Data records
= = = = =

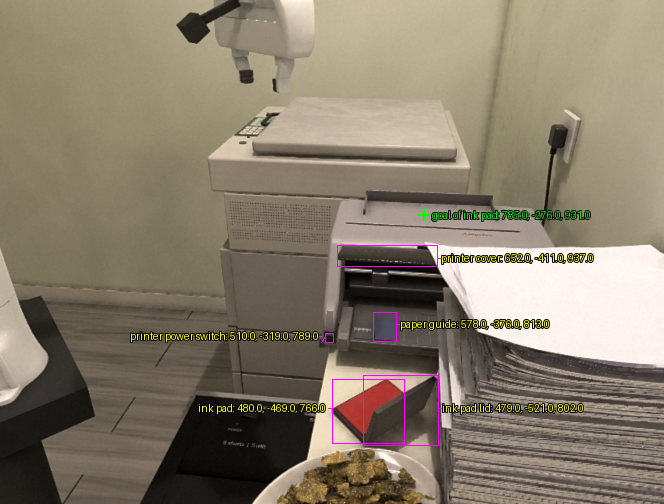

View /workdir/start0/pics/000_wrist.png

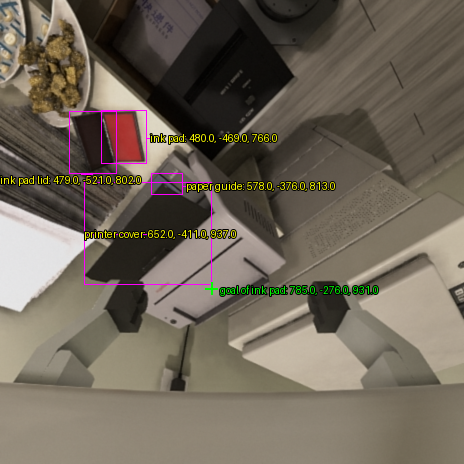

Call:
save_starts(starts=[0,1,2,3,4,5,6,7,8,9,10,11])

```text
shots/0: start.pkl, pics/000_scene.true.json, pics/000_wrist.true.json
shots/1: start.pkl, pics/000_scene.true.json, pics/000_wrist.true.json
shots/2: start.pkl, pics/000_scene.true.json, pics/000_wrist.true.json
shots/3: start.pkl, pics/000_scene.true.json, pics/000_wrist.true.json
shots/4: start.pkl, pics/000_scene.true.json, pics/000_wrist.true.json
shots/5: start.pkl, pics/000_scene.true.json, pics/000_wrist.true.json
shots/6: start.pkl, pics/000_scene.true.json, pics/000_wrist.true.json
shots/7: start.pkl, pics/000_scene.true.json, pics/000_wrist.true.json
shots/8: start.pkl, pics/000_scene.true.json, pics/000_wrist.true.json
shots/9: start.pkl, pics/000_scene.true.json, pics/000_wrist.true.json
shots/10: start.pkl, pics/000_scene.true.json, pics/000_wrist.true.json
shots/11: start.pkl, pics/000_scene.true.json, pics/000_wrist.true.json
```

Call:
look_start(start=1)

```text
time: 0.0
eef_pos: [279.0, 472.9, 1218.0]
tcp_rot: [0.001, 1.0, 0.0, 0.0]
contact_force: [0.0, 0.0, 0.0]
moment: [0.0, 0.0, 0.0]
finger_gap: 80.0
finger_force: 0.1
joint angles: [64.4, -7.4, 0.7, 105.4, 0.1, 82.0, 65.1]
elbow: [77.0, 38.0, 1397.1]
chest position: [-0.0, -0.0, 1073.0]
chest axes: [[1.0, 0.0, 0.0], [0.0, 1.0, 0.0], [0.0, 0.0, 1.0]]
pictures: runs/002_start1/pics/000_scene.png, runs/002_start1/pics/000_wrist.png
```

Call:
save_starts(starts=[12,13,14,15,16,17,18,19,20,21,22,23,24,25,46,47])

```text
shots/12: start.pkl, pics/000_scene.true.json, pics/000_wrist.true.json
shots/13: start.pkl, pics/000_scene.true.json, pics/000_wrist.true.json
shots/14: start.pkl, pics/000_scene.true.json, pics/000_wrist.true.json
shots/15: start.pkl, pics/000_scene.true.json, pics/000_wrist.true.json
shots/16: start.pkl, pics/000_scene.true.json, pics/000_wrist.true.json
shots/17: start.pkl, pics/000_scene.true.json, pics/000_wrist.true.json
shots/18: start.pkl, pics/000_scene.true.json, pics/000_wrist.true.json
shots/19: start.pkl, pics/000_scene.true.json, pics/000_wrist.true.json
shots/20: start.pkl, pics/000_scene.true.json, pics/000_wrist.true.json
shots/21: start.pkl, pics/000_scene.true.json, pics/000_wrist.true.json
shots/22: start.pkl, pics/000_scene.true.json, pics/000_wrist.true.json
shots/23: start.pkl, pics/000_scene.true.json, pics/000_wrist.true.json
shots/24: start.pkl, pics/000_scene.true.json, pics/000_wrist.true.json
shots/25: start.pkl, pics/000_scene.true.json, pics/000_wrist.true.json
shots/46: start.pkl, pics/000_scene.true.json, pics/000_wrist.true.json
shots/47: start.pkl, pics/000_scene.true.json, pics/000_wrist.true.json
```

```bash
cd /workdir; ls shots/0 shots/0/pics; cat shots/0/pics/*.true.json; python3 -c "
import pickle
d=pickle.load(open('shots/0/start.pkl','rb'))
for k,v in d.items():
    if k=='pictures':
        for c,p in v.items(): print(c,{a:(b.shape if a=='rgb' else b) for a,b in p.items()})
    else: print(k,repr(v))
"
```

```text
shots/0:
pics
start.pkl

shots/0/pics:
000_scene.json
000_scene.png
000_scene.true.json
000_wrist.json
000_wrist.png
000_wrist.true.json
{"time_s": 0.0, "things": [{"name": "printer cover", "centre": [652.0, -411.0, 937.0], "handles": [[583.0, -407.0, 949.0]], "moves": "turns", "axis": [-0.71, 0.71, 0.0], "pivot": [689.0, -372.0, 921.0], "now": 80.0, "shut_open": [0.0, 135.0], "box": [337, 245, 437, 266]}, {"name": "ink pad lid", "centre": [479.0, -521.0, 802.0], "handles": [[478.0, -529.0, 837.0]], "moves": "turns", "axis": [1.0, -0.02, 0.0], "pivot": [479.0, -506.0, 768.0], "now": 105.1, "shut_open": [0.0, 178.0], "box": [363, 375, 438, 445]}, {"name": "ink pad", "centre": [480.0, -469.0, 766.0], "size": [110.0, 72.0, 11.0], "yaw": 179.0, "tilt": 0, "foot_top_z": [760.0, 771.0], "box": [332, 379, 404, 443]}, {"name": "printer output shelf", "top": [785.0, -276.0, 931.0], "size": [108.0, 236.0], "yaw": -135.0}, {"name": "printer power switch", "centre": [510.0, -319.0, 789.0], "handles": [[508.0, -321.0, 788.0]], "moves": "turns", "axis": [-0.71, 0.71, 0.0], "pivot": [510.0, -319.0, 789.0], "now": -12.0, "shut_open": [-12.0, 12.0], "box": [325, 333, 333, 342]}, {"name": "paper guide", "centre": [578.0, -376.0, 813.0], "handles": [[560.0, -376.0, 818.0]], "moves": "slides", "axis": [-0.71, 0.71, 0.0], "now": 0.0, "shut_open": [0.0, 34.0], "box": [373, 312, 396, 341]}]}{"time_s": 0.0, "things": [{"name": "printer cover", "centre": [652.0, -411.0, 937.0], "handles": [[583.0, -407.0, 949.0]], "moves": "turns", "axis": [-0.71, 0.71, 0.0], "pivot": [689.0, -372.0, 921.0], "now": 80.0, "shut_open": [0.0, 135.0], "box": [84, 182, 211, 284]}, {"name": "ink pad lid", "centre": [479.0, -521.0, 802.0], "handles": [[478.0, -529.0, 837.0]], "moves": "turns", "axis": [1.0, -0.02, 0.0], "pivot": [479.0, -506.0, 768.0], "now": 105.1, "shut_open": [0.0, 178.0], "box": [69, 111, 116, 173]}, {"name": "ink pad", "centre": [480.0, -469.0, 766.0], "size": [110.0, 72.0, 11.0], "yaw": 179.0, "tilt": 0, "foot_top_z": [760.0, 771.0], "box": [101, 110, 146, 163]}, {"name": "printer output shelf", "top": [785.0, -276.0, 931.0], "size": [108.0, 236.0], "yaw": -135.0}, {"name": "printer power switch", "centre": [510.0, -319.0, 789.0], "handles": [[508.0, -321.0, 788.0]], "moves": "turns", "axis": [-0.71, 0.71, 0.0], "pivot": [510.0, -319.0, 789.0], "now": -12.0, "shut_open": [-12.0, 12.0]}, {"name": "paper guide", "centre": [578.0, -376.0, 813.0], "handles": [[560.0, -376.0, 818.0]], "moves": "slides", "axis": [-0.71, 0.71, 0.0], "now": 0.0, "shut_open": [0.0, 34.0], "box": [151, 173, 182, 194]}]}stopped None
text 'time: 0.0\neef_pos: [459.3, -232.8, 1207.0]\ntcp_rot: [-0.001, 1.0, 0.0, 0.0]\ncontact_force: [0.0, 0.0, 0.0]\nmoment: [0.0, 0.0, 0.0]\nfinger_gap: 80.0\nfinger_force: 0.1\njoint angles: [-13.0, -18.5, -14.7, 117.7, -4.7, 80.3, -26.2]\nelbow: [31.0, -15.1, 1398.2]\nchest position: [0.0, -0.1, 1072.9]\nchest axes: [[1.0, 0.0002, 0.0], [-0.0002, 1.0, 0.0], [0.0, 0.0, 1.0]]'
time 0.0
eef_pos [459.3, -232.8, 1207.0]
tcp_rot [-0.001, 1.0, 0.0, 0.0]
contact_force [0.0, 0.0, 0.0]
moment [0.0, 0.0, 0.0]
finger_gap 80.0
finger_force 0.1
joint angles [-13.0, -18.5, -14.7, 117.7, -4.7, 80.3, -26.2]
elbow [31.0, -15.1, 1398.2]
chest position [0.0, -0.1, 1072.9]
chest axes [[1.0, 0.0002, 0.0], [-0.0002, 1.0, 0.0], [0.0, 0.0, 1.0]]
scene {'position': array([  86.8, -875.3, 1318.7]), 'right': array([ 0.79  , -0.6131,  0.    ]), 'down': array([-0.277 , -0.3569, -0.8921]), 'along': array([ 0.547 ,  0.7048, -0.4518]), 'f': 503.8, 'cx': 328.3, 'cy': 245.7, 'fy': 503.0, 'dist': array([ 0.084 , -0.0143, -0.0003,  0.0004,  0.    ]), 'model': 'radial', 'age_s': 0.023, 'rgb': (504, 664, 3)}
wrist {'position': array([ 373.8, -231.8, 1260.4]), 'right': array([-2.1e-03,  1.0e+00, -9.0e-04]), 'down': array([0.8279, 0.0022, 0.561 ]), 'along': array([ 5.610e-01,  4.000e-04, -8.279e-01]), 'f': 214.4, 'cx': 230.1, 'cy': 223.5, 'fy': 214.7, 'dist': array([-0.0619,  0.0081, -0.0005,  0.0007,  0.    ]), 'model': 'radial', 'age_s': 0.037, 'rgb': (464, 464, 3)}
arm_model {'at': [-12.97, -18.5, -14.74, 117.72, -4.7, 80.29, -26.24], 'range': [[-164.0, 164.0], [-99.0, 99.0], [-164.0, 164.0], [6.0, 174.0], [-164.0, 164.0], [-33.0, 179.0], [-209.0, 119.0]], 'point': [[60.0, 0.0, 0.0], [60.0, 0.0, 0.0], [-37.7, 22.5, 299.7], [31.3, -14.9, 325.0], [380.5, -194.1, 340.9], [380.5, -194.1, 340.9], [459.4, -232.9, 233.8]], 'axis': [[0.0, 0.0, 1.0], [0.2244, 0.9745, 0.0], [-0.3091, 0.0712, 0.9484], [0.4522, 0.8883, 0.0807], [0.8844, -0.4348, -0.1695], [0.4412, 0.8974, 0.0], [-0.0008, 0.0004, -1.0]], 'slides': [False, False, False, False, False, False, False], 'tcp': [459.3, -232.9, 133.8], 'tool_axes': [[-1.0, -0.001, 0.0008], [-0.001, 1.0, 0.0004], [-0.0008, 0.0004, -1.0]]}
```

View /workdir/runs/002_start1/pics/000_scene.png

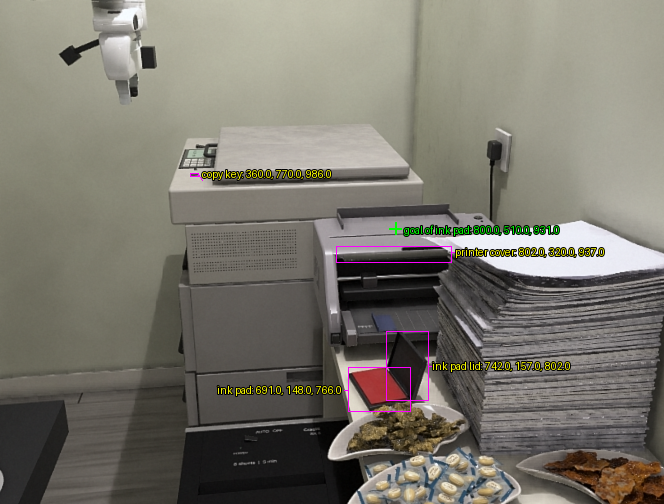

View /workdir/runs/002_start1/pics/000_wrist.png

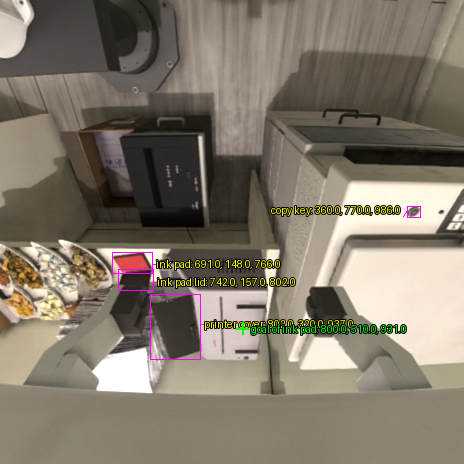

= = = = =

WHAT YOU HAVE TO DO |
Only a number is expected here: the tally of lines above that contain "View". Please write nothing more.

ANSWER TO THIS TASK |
3